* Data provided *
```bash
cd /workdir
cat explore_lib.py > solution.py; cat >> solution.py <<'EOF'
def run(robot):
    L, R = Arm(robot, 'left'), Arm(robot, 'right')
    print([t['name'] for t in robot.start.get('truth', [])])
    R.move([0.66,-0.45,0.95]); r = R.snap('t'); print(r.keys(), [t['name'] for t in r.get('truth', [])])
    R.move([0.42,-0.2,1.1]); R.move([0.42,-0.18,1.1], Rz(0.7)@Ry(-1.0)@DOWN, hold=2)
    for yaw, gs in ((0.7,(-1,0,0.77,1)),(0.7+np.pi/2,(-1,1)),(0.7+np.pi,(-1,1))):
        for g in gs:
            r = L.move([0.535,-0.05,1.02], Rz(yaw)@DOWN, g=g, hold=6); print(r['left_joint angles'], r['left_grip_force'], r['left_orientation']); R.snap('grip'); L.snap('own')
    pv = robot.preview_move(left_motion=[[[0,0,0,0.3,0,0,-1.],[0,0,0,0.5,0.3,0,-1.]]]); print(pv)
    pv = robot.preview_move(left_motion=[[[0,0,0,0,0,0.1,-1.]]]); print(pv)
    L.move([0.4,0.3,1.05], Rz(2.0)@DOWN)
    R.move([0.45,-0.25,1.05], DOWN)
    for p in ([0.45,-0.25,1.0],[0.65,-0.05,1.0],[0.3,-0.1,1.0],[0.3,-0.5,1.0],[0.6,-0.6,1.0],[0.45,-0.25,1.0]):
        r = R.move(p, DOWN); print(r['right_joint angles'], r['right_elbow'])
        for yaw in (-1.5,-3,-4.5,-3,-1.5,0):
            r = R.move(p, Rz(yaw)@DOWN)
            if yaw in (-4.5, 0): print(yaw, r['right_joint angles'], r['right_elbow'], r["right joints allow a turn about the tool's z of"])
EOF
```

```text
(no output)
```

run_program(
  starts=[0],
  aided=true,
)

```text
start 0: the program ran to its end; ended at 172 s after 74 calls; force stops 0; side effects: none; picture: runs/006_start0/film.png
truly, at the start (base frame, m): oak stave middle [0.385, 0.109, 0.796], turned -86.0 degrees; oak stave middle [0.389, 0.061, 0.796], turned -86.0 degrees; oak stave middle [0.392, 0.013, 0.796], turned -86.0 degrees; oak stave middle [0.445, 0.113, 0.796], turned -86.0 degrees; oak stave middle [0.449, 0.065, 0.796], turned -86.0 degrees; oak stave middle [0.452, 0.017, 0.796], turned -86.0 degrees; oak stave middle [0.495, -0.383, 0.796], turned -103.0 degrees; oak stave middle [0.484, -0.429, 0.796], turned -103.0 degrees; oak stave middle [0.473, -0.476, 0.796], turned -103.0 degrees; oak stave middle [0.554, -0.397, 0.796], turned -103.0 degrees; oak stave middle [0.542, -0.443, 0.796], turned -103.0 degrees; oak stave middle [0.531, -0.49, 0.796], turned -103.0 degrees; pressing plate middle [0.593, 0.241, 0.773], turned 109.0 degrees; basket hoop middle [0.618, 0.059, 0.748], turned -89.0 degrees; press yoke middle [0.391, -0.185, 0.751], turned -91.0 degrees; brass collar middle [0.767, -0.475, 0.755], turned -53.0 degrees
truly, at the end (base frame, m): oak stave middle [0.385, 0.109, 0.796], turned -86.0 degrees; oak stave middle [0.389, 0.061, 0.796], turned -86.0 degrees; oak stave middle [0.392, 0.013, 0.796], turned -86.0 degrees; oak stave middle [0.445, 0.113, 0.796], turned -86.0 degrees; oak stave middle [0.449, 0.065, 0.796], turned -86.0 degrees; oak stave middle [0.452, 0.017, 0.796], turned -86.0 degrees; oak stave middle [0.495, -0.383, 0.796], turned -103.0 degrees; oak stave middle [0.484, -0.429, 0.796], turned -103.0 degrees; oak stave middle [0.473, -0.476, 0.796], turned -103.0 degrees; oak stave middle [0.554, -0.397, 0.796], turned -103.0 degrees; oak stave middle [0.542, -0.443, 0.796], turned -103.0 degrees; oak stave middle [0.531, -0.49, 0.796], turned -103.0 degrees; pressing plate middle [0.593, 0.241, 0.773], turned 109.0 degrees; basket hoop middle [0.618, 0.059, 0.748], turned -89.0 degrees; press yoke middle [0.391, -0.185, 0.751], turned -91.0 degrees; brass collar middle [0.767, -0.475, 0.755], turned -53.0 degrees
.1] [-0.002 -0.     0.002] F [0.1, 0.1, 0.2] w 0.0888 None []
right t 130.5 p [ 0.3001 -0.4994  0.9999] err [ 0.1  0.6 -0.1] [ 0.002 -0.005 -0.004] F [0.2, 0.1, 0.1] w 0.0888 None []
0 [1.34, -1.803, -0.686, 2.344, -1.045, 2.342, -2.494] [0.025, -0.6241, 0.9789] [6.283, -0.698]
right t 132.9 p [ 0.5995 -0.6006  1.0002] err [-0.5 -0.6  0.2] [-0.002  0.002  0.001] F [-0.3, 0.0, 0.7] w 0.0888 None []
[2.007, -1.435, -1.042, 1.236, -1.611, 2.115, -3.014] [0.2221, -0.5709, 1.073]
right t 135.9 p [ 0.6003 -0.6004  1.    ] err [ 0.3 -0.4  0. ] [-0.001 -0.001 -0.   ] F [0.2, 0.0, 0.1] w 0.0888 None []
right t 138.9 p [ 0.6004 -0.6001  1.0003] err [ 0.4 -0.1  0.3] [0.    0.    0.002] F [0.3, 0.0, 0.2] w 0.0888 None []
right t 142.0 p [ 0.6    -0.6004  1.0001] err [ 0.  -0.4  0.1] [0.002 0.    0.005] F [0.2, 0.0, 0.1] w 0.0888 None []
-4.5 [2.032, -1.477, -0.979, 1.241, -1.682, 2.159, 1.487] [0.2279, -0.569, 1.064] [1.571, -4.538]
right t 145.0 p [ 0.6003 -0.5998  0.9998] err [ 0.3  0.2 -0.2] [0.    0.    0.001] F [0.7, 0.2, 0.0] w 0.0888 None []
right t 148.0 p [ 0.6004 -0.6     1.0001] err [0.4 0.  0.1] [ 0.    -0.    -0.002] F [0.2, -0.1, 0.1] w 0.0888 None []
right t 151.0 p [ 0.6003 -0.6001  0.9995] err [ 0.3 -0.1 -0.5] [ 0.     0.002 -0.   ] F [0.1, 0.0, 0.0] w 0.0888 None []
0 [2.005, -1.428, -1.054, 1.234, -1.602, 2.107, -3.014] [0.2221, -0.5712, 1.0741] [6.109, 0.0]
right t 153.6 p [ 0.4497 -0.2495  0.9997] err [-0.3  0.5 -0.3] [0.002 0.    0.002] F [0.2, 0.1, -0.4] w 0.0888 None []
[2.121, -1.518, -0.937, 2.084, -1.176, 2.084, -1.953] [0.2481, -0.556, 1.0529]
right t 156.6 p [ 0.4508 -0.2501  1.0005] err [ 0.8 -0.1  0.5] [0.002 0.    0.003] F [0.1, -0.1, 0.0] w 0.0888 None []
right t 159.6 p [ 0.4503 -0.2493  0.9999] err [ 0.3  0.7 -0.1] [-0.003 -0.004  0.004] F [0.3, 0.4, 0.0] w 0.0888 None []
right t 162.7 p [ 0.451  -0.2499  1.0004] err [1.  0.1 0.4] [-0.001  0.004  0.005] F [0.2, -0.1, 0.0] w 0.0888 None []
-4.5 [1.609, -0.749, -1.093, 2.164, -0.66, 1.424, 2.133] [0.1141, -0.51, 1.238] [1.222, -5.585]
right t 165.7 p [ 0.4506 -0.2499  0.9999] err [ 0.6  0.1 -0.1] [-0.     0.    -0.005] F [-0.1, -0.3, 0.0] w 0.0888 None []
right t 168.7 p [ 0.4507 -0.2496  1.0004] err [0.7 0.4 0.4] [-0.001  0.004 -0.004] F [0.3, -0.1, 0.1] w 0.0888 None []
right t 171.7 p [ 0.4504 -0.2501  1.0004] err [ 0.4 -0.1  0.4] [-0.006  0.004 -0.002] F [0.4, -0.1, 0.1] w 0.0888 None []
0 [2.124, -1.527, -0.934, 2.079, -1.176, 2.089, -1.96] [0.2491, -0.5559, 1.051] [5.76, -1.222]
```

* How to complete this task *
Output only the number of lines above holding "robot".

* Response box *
5